I have always made up stories and decided I wanted to be a writer when I was nine. As a teenager I fell in love with romance novels, regularly visiting my local library for my latest fix of Mills and Boon. When I did finally settle down to seriously writing about seven years ago, it was only natural I would want to write for Mills and Boon. Being a Harlequin Presents/Mills and Boon Modern author is a dream come true!
My first book, A Deal Before The Altar was published in October 2014 after I entered Harlequin’s So You Think You Can Write competition in 2013. My next release, The Sheikh’s Last Mistress will be available in May 2016 and you can keep up to date with all my news at www.rachaelthomas.co.uk and follow me on twitter @rachaeldthomas or find my on Facebook.
I write steampunk and urban fantasy. My urban fantasy novel, Beltane, which is set in Glastonbury, is now available on Amazon by clicking here. Beltane is the first book in The Spellworker Chronicles. I’m currently working on the second novel in the Spellworker Chronicles, Lughnasa, which is set in Orkney.

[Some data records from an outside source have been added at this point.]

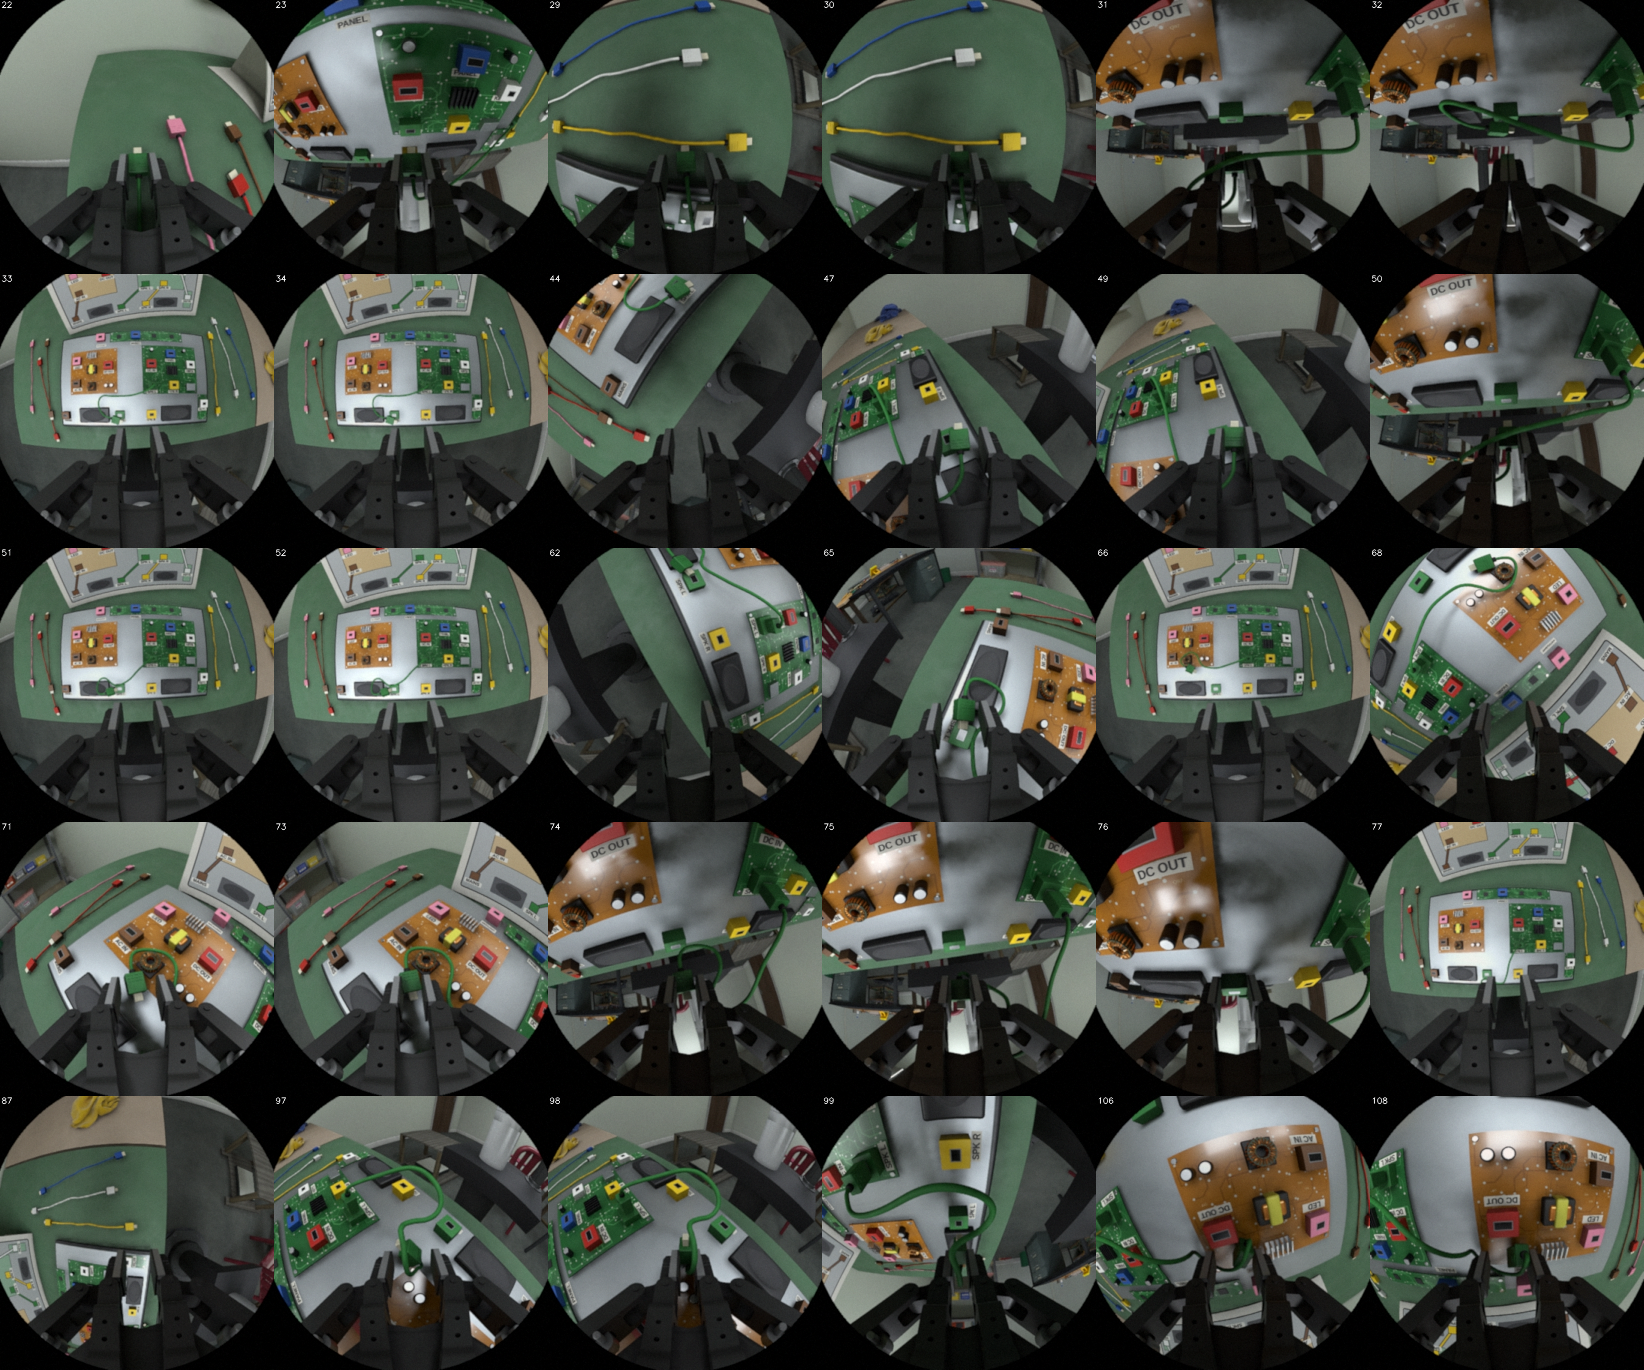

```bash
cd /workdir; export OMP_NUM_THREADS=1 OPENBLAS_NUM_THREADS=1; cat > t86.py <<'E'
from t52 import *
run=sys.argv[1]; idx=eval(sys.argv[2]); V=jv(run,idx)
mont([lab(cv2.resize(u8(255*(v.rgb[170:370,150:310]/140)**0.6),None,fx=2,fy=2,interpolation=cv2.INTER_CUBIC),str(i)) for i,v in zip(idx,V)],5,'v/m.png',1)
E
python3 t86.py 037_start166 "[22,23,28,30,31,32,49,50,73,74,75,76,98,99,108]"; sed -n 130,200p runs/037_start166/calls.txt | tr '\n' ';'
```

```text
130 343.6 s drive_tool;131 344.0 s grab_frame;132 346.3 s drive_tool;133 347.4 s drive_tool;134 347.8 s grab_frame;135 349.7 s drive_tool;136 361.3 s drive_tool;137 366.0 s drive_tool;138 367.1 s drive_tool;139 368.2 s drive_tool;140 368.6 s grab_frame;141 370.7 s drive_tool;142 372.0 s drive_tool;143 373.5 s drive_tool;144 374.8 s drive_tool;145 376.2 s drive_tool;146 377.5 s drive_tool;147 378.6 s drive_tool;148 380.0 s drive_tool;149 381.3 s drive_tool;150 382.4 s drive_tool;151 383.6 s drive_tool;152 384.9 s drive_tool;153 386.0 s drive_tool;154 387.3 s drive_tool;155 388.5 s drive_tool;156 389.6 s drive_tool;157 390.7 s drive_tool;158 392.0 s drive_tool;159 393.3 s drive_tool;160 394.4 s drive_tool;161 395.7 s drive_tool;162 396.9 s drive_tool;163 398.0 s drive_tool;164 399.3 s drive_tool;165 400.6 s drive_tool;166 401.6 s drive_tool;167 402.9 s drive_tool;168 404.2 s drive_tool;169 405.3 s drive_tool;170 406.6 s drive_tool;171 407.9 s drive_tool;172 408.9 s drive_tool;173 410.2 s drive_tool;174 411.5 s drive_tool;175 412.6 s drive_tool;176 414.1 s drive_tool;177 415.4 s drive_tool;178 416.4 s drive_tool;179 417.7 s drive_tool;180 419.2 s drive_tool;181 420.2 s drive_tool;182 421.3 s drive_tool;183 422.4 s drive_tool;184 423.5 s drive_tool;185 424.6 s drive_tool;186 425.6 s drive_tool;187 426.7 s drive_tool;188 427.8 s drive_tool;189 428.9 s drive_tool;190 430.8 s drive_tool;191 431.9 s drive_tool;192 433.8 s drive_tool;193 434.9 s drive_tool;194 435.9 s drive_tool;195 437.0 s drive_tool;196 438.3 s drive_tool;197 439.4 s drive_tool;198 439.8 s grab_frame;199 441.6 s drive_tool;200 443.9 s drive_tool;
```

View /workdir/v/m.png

My steampunk romance called ‘The Dirigible King’s Daughter’ in now available on Wattpad and you can read it by clicking here.
I’m represented by literary agents, A for Authors. I’ve just started a MA in Creative Writing at York St John University which I’ll be doing part-time and which will be keeping me very busy for the next two years. I’m also a member of the Alliance of Independent Authors.
I live in York and have what is called a ‘portfolio career’ (which is a fancy term for 4 jobs and no time to think!) I’ve recently started teaching a creative writing class for Converge at York St John University. On the rare occasions when I have free time I can be found listening to folk music, doing yoga and drinking far too much tea.